Butler University is a private liberal arts university in Indianapolis, Indiana, United States. It was founded by abolitionist and attorney Ovid Butler in 1855. It serves over 4,000 undergraduate and graduate students in 60 degree programs through five colleges: Business, Education, Liberal Arts and Sciences, Pharmacy and Health Sciences, and the Jordan College of Fine Arts.[2] Butler's tuition, room and board total $41,500 annually, and over two-thirds of students receive some form of need-based aid.[2]

History

On November 1, 1855, Butler was opened and was originally known as the North Western Christian University. The original location of the school was 13th Street and College Avenue on the near-northside of Indianapolis[3]. In 1875, the university moved to a 25-acre (10 ha) campus in Irvington.

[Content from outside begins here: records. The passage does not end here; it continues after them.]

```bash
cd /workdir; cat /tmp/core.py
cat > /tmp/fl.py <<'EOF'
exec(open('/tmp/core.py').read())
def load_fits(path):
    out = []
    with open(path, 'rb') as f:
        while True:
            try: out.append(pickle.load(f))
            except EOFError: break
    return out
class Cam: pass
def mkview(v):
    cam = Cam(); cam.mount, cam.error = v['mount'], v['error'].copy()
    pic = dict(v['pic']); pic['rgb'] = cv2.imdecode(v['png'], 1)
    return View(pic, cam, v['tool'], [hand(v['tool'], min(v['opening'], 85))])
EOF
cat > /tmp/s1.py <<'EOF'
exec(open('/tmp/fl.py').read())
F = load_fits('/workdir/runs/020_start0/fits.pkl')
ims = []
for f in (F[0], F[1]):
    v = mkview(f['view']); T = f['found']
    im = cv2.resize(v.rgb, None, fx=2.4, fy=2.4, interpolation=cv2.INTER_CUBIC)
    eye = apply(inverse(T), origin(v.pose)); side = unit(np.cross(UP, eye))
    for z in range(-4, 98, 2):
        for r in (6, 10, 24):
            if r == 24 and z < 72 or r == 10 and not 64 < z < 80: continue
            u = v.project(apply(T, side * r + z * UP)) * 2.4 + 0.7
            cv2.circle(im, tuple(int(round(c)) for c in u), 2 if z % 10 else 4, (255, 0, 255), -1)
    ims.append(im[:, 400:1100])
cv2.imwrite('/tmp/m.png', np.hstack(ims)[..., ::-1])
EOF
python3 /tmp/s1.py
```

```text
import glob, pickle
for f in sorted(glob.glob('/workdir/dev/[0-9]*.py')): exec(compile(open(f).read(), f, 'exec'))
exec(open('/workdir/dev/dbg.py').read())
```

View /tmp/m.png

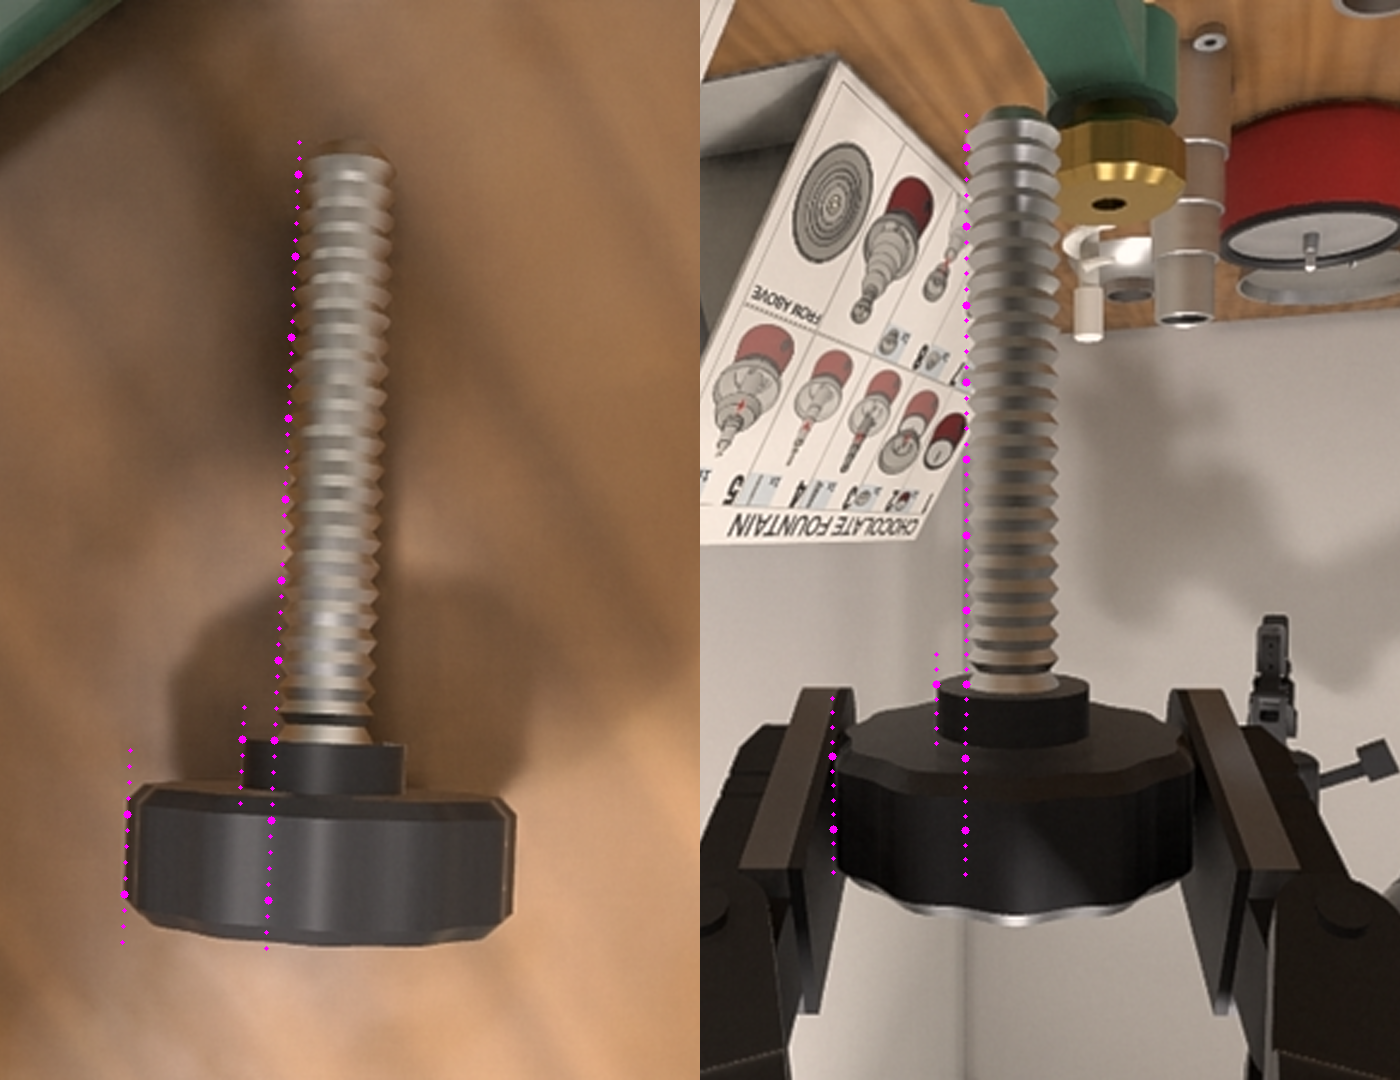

It was there that the school was renamed Butler University "in recognition of Ovid Butler's inspirational vision, determined leadership, and financial support." In 1922, Butler purchased Fairview Park, and in 1928, moved its campus to the current Fairview location. The campus consists of buildings covering an area of 290 acres (120 ha).[2] The University master plan for 2009-2014 calls for the construction of two new residence halls, a new student union, two new parking garages, a new business building, two classroom buildings, a new mid-sized concert hall and a connection between the new concert hall and Lilly and Clowes Halls, renovations to most buildings including the Butler Bowl, additions to Holcomb Building, Gallahue Science Hall, Atherton Union, Irwin Library and Robertson Hall.

Academics

National guides give Butler high marks for academic quality with an emphasis on the liberal arts and sciences. Butler ranks 2nd in the U.S. News & World Report's America's Best Colleges 2010 for Top Midwestern Master's Universities.[4] The university emphasizes practicality of knowledge. Butler University offers individual attention to its students with its small class size and no teaching assistants. Butler University increased its focus on faculty and student research with the Butler Institute for Research and Scholarship (BIRS), bolstered by a million dollar grant from the Lilly Endowment.[5] The University provides student research opportunities, such as the Butler Summer Institute, a 10 week program where Butler students are granted funding to perform independent research with a faculty member.[6]

Colleges and Programs

Over 55 undergraduate, one first professional and 17 master's degrees are offered in five academic colleges: Business, Education, Liberal Arts and Sciences, Pharmacy and Health Sciences, and Fine Arts. The faculty senate voted to support the creation of a College of Communication on March 23, 2010. [7] This college will provide many new opportunities for the existing School of Journalism, Department of Media Arts, and Department of Communication Studies.

College of Business

Butler's four year business program began in 1937 and offers B.S. degrees in accounting, economics, finance, international management, management information systems, and marketing.[8] A unique program in the College–the Butler Business Accelerator–allows students to serve as consultants for central Indiana businesses.[9] The school boasts 609 undergraduates, as well as 16 MBA students.[8] The average class size is 25 students, and no class has more than 50 students.[8]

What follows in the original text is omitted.